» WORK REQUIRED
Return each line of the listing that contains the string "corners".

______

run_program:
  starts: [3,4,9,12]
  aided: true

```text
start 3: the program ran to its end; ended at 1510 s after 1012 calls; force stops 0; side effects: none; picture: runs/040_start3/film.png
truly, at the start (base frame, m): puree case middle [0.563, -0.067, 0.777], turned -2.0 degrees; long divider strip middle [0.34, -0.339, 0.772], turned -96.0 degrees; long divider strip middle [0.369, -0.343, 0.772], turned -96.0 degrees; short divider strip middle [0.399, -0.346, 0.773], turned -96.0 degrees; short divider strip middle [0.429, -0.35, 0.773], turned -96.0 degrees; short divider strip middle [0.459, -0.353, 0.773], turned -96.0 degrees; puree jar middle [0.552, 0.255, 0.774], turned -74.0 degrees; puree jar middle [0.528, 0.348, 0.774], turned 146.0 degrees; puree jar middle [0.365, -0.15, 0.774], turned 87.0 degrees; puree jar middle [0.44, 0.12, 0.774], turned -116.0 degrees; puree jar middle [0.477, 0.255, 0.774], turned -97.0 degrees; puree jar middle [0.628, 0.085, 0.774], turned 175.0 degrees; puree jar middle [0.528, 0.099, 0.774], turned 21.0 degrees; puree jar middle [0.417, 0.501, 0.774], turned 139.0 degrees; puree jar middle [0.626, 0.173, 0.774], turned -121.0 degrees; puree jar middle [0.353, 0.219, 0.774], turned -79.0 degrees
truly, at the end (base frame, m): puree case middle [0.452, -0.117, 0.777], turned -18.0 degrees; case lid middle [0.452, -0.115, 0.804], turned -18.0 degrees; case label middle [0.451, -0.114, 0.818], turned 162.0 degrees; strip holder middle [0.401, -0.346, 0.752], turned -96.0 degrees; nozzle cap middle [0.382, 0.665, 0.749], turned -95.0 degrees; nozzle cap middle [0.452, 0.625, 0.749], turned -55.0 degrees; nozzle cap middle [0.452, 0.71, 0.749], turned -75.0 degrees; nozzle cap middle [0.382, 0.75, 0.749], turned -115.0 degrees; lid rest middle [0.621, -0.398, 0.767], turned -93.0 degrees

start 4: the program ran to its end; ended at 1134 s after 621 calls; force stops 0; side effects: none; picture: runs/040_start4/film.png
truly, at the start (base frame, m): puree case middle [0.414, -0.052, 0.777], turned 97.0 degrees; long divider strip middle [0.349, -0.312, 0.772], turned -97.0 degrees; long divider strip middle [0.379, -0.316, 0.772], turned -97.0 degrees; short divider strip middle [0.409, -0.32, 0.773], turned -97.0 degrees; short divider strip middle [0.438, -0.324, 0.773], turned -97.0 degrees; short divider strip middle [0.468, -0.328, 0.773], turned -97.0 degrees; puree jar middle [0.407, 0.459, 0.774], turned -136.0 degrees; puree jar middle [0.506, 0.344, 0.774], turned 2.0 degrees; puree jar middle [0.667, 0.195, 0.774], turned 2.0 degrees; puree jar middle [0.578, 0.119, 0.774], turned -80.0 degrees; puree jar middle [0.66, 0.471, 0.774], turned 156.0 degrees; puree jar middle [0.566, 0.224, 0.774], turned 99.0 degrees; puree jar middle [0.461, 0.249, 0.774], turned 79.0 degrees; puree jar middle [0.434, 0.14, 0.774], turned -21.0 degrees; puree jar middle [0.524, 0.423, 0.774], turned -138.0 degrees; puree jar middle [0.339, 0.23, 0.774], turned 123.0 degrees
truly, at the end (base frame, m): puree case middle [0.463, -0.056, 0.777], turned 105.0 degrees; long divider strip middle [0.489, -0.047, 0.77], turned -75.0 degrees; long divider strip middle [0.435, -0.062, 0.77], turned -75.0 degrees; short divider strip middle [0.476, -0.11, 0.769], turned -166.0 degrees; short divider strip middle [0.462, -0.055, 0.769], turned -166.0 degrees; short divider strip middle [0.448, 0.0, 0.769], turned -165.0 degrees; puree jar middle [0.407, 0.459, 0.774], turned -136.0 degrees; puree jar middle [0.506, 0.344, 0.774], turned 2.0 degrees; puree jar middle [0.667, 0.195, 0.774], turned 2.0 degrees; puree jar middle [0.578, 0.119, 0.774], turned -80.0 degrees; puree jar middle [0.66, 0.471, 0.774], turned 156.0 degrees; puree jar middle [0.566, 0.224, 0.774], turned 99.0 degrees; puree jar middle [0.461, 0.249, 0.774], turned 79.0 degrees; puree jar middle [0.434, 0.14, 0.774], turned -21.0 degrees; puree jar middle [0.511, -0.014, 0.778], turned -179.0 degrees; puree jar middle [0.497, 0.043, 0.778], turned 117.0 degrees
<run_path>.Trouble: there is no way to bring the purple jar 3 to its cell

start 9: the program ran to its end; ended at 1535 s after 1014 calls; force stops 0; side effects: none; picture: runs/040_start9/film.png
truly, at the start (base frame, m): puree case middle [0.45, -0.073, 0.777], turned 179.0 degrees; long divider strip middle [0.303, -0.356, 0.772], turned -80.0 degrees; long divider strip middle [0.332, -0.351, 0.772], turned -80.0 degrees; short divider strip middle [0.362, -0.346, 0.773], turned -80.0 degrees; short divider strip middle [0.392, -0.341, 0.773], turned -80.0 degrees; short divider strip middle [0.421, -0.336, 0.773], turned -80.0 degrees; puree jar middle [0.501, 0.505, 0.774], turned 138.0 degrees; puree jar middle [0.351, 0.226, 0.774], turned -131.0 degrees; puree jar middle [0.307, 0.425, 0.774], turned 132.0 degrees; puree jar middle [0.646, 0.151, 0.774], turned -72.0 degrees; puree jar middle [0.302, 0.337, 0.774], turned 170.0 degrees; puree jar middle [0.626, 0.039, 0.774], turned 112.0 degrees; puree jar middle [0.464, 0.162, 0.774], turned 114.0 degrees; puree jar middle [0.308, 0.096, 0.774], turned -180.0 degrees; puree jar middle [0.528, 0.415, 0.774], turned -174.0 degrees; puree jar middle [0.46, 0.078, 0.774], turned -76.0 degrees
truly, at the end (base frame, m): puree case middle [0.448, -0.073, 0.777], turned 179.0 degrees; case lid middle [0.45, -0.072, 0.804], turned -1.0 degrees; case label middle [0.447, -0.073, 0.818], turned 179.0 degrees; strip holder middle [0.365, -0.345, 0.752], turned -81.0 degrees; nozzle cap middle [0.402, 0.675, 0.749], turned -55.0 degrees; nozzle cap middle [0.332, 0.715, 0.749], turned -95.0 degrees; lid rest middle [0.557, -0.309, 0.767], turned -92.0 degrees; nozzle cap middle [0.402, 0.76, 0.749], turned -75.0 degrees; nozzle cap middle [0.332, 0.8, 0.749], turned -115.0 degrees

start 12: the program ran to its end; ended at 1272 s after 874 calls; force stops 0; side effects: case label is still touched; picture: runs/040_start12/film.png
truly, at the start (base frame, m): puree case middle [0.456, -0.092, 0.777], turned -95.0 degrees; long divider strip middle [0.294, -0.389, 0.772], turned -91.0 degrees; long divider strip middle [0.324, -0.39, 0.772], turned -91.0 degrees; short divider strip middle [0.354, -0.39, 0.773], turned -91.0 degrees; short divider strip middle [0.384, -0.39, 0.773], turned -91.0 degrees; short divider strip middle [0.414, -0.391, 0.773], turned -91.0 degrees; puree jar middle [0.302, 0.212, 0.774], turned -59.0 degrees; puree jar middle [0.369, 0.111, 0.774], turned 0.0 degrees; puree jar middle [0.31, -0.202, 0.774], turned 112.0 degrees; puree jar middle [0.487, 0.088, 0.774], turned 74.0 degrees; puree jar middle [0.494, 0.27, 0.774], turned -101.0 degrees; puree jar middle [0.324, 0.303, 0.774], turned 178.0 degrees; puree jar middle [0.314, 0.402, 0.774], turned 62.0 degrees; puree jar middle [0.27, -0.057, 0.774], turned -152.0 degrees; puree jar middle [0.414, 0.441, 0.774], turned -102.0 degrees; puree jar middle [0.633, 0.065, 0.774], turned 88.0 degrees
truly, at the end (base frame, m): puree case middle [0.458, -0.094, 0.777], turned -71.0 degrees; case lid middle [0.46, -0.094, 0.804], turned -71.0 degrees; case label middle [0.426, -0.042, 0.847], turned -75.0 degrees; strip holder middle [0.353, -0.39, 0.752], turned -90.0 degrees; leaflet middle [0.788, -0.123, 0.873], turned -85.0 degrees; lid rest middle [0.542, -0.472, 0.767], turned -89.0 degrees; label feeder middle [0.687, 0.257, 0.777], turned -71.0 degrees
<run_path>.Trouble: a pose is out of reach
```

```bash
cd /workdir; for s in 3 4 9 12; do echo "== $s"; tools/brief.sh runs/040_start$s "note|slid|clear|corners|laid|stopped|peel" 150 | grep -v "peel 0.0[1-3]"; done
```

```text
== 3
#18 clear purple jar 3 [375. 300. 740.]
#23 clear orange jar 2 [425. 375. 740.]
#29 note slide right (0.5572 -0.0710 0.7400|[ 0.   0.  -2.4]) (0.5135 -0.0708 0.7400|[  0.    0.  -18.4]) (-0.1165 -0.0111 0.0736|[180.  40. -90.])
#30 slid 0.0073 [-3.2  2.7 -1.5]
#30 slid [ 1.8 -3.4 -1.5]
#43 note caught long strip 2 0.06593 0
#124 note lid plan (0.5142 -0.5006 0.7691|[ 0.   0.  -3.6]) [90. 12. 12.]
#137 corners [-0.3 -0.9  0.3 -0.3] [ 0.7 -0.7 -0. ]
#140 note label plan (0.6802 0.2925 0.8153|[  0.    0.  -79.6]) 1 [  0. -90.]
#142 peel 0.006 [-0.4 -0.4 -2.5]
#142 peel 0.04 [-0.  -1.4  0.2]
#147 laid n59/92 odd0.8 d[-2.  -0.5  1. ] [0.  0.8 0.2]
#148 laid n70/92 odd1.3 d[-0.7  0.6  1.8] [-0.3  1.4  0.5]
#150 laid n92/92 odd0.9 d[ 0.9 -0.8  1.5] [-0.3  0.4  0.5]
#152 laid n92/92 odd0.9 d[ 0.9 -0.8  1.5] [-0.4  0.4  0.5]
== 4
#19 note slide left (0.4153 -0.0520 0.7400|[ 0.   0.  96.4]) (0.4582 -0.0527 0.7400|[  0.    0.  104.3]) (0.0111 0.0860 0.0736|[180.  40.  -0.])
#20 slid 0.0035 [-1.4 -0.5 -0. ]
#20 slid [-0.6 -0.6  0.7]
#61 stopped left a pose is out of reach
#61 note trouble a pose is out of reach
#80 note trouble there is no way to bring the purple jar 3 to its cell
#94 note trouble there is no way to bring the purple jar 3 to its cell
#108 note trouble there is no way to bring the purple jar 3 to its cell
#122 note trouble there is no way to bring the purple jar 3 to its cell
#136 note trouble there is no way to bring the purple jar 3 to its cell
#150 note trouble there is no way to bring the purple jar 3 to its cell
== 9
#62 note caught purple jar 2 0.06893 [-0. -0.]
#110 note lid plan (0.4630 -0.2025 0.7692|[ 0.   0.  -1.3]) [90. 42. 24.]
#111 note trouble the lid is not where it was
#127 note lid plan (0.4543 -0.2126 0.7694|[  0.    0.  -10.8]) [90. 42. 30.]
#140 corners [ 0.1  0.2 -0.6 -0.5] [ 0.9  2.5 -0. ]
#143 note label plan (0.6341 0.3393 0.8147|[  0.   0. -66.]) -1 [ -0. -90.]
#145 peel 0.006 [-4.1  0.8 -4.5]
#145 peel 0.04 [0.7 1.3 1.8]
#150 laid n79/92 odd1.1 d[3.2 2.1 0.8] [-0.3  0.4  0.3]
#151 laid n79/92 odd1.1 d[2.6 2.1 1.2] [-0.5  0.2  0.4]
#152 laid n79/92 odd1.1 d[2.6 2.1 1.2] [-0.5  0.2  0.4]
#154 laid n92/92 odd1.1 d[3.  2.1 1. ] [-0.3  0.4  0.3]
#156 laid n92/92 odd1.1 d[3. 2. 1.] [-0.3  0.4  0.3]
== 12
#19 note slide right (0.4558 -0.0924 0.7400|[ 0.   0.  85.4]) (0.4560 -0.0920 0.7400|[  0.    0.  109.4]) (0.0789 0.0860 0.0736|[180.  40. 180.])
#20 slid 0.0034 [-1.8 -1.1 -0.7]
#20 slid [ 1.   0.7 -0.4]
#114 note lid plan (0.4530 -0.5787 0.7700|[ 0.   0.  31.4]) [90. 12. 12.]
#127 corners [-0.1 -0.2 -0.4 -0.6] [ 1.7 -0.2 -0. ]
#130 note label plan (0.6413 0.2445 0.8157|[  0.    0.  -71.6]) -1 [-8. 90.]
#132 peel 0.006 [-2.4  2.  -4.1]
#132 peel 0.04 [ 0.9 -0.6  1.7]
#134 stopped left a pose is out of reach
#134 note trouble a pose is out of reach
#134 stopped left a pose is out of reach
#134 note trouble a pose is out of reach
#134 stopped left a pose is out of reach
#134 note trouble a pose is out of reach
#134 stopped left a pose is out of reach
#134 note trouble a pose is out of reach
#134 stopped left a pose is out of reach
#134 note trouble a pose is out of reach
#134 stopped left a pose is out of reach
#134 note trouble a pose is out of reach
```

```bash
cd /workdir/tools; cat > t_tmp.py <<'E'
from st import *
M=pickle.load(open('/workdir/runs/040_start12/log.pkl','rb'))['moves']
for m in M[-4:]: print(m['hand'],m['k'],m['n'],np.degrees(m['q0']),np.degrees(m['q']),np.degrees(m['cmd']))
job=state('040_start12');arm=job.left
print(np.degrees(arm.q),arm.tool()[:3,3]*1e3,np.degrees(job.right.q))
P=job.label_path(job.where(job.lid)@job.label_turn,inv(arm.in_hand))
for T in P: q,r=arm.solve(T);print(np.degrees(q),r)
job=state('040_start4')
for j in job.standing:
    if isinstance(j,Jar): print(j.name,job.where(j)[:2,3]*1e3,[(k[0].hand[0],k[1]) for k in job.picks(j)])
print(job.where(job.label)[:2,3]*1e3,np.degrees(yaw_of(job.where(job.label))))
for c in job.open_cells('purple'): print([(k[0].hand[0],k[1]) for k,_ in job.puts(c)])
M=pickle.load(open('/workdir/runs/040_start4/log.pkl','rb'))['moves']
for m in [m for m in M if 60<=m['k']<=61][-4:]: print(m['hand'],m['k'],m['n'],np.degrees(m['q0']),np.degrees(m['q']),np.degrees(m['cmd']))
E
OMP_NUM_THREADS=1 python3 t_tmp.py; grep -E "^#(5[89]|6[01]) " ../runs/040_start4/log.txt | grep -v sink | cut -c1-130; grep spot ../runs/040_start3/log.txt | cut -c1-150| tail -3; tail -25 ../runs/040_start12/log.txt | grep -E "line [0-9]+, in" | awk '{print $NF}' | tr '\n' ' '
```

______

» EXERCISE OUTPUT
cd /workdir; for s in 3 4 9 12; do echo "== $s"; tools/brief.sh runs/040_start$s "note|slid|clear|corners|laid|stopped|peel" 150 | grep -v "peel 0.0[1-3]"; done
#137 corners [-0.3 -0.9  0.3 -0.3] [ 0.7 -0.7 -0. ]
#140 corners [ 0.1  0.2 -0.6 -0.5] [ 0.9  2.5 -0. ]
#127 corners [-0.1 -0.2 -0.4 -0.6] [ 1.7 -0.2 -0. ]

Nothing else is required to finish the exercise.